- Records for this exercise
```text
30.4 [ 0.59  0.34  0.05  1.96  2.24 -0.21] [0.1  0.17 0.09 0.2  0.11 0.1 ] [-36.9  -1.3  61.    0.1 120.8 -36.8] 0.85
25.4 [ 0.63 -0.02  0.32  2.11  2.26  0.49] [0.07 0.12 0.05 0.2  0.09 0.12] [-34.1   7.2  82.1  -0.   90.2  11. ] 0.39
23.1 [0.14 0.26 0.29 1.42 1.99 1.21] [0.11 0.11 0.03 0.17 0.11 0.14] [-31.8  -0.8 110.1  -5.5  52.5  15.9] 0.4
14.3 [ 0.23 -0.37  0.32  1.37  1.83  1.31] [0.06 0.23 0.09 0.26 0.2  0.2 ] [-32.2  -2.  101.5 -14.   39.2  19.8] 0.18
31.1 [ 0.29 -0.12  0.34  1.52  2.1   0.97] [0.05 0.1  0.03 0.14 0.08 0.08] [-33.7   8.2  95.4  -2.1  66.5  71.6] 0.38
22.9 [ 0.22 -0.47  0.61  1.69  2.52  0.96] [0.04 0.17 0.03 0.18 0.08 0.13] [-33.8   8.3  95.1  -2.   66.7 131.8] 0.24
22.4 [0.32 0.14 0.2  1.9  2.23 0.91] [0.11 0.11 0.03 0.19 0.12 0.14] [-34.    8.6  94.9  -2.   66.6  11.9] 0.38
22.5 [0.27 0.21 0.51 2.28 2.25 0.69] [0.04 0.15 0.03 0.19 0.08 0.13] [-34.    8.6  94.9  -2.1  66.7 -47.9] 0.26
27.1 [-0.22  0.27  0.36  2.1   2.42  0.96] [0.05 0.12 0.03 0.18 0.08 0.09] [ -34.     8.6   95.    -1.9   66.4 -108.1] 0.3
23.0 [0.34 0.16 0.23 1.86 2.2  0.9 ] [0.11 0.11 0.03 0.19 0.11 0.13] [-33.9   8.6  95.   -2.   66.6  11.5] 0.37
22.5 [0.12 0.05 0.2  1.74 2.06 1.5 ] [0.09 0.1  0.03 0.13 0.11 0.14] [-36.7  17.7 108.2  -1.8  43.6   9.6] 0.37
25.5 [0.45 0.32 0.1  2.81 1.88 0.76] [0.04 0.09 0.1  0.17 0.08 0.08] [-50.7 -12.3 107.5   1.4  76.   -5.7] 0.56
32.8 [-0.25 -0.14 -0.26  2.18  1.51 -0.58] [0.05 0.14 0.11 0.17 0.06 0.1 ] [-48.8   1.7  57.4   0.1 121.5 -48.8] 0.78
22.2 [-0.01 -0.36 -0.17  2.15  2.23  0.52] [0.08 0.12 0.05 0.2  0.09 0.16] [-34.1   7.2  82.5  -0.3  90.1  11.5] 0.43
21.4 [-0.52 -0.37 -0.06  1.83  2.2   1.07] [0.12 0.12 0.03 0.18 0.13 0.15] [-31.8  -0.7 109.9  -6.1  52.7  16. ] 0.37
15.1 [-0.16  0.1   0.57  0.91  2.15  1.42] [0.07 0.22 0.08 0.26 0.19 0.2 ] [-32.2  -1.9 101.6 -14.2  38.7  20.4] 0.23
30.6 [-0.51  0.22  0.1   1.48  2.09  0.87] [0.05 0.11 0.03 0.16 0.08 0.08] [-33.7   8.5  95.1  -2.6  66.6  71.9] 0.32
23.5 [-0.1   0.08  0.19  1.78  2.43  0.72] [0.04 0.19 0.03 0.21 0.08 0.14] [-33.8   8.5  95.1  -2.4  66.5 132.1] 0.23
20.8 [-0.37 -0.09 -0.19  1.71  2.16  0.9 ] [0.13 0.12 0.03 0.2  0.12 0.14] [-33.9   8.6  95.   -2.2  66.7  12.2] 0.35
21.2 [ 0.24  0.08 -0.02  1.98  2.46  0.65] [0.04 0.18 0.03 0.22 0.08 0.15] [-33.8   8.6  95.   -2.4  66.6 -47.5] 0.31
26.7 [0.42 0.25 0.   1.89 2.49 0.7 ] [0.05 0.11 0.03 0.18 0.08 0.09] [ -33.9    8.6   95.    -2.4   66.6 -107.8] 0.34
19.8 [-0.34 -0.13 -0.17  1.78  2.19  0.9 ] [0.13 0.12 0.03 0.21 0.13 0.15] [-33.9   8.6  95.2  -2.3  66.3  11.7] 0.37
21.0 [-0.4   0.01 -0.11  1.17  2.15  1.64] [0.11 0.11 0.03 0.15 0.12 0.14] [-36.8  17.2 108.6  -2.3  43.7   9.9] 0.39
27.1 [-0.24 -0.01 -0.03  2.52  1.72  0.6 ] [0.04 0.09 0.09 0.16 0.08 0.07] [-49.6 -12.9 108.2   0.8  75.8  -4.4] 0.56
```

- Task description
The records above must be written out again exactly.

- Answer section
```text
30.4 [ 0.59  0.34  0.05  1.96  2.24 -0.21] [0.1  0.17 0.09 0.2  0.11 0.1 ] [-36.9  -1.3  61.    0.1 120.8 -36.8] 0.85
25.4 [ 0.63 -0.02  0.32  2.11  2.26  0.49] [0.07 0.12 0.05 0.2  0.09 0.12] [-34.1   7.2  82.1  -0.   90.2  11. ] 0.39
23.1 [0.14 0.26 0.29 1.42 1.99 1.21] [0.11 0.11 0.03 0.17 0.11 0.14] [-31.8  -0.8 110.1  -5.5  52.5  15.9] 0.4
14.3 [ 0.23 -0.37  0.32  1.37  1.83  1.31] [0.06 0.23 0.09 0.26 0.2  0.2 ] [-32.2  -2.  101.5 -14.   39.2  19.8] 0.18
31.1 [ 0.29 -0.12  0.34  1.52  2.1   0.97] [0.05 0.1  0.03 0.14 0.08 0.08] [-33.7   8.2  95.4  -2.1  66.5  71.6] 0.38
22.9 [ 0.22 -0.47  0.61  1.69  2.52  0.96] [0.04 0.17 0.03 0.18 0.08 0.13] [-33.8   8.3  95.1  -2.   66.7 131.8] 0.24
22.4 [0.32 0.14 0.2  1.9  2.23 0.91] [0.11 0.11 0.03 0.19 0.12 0.14] [-34.    8.6  94.9  -2.   66.6  11.9] 0.38
22.5 [0.27 0.21 0.51 2.28 2.25 0.69] [0.04 0.15 0.03 0.19 0.08 0.13] [-34.    8.6  94.9  -2.1  66.7 -47.9] 0.26
27.1 [-0.22  0.27  0.36  2.1   2.42  0.96] [0.05 0.12 0.03 0.18 0.08 0.09] [ -34.     8.6   95.    -1.9   66.4 -108.1] 0.3
23.0 [0.34 0.16 0.23 1.86 2.2  0.9 ] [0.11 0.11 0.03 0.19 0.11 0.13] [-33.9   8.6  95.   -2.   66.6  11.5] 0.37
22.5 [0.12 0.05 0.2  1.74 2.06 1.5 ] [0.09 0.1  0.03 0.13 0.11 0.14] [-36.7  17.7 108.2  -1.8  43.6   9.6] 0.37
25.5 [0.45 0.32 0.1  2.81 1.88 0.76] [0.04 0.09 0.1  0.17 0.08 0.08] [-50.7 -12.3 107.5   1.4  76.   -5.7] 0.56
32.8 [-0.25 -0.14 -0.26  2.18  1.51 -0.58] [0.05 0.14 0.11 0.17 0.06 0.1 ] [-48.8   1.7  57.4   0.1 121.5 -48.8] 0.78
22.2 [-0.01 -0.36 -0.17  2.15  2.23  0.52] [0.08 0.12 0.05 0.2  0.09 0.16] [-34.1   7.2  82.5  -0.3  90.1  11.5] 0.43
21.4 [-0.52 -0.37 -0.06  1.83  2.2   1.07] [0.12 0.12 0.03 0.18 0.13 0.15] [-31.8  -0.7 109.9  -6.1  52.7  16. ] 0.37
15.1 [-0.16  0.1   0.57  0.91  2.15  1.42] [0.07 0.22 0.08 0.26 0.19 0.2 ] [-32.2  -1.9 101.6 -14.2  38.7  20.4] 0.23
30.6 [-0.51  0.22  0.1   1.48  2.09  0.87] [0.05 0.11 0.03 0.16 0.08 0.08] [-33.7   8.5  95.1  -2.6  66.6  71.9] 0.32
23.5 [-0.1   0.08  0.19  1.78  2.43  0.72] [0.04 0.19 0.03 0.21 0.08 0.14] [-33.8   8.5  95.1  -2.4  66.5 132.1] 0.23
20.8 [-0.37 -0.09 -0.19  1.71  2.16  0.9 ] [0.13 0.12 0.03 0.2  0.12 0.14] [-33.9   8.6  95.   -2.2  66.7  12.2] 0.35
21.2 [ 0.24  0.08 -0.02  1.98  2.46  0.65] [0.04 0.18 0.03 0.22 0.08 0.15] [-33.8   8.6  95.   -2.4  66.6 -47.5] 0.31
26.7 [0.42 0.25 0.   1.89 2.49 0.7 ] [0.05 0.11 0.03 0.18 0.08 0.09] [ -33.9    8.6   95.    -2.4   66.6 -107.8] 0.34
19.8 [-0.34 -0.13 -0.17  1.78  2.19  0.9 ] [0.13 0.12 0.03 0.21 0.13 0.15] [-33.9   8.6  95.2  -2.3  66.3  11.7] 0.37
21.0 [-0.4   0.01 -0.11  1.17  2.15  1.64] [0.11 0.11 0.03 0.15 0.12 0.14] [-36.8  17.2 108.6  -2.3  43.7   9.9] 0.39
27.1 [-0.24 -0.01 -0.03  2.52  1.72  0.6 ] [0.04 0.09 0.09 0.16 0.08 0.07] [-49.6 -12.9 108.2   0.8  75.8  -4.4] 0.56
```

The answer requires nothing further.